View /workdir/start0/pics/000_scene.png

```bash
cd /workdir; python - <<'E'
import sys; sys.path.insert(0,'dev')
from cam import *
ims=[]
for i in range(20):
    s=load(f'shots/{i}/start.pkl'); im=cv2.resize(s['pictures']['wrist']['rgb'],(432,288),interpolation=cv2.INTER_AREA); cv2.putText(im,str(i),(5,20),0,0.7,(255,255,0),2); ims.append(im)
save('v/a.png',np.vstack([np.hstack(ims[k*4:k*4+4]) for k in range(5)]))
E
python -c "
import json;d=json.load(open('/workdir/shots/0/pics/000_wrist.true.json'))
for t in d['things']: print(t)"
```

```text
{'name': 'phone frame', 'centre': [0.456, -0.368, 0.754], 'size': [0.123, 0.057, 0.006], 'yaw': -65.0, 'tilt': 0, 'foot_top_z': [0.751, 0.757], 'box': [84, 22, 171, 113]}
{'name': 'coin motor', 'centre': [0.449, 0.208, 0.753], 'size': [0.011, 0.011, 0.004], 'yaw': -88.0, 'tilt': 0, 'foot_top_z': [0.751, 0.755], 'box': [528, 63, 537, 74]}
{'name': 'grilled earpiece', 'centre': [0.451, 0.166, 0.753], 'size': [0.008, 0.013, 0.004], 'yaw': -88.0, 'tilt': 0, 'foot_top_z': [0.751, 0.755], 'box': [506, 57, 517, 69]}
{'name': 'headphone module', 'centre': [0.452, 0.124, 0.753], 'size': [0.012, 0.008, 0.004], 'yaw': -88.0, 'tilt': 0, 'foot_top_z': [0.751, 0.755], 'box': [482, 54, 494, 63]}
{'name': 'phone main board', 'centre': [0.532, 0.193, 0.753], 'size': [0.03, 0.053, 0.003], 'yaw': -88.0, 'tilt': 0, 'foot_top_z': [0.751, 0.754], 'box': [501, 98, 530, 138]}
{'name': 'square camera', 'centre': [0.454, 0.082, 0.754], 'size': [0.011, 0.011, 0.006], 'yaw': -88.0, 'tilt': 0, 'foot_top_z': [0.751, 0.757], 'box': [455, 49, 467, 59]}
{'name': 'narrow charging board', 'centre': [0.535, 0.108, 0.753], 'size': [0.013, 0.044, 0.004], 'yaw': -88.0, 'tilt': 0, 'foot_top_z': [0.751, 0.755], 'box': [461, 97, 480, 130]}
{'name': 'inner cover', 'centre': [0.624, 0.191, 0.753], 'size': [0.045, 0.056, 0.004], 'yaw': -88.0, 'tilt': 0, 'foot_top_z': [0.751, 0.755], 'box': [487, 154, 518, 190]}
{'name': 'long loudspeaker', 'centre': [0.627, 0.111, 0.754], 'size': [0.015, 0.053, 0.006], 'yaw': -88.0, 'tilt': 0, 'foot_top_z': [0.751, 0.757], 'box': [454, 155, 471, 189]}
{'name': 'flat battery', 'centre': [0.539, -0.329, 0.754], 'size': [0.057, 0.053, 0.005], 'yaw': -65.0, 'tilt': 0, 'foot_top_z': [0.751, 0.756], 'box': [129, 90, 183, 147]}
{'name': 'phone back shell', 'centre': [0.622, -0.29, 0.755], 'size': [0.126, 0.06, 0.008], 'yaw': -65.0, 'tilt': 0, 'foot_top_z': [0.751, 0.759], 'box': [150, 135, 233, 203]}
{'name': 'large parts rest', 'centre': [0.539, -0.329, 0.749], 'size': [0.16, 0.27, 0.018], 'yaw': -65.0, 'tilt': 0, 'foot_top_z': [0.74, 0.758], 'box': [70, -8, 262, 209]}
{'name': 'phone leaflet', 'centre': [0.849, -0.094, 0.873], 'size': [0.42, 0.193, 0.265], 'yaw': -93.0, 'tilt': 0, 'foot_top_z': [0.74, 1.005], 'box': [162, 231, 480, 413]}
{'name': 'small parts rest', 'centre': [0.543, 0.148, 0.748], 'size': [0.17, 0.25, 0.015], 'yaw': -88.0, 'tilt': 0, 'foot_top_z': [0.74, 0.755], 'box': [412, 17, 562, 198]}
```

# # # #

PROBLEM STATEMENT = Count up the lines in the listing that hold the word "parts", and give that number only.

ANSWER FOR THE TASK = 2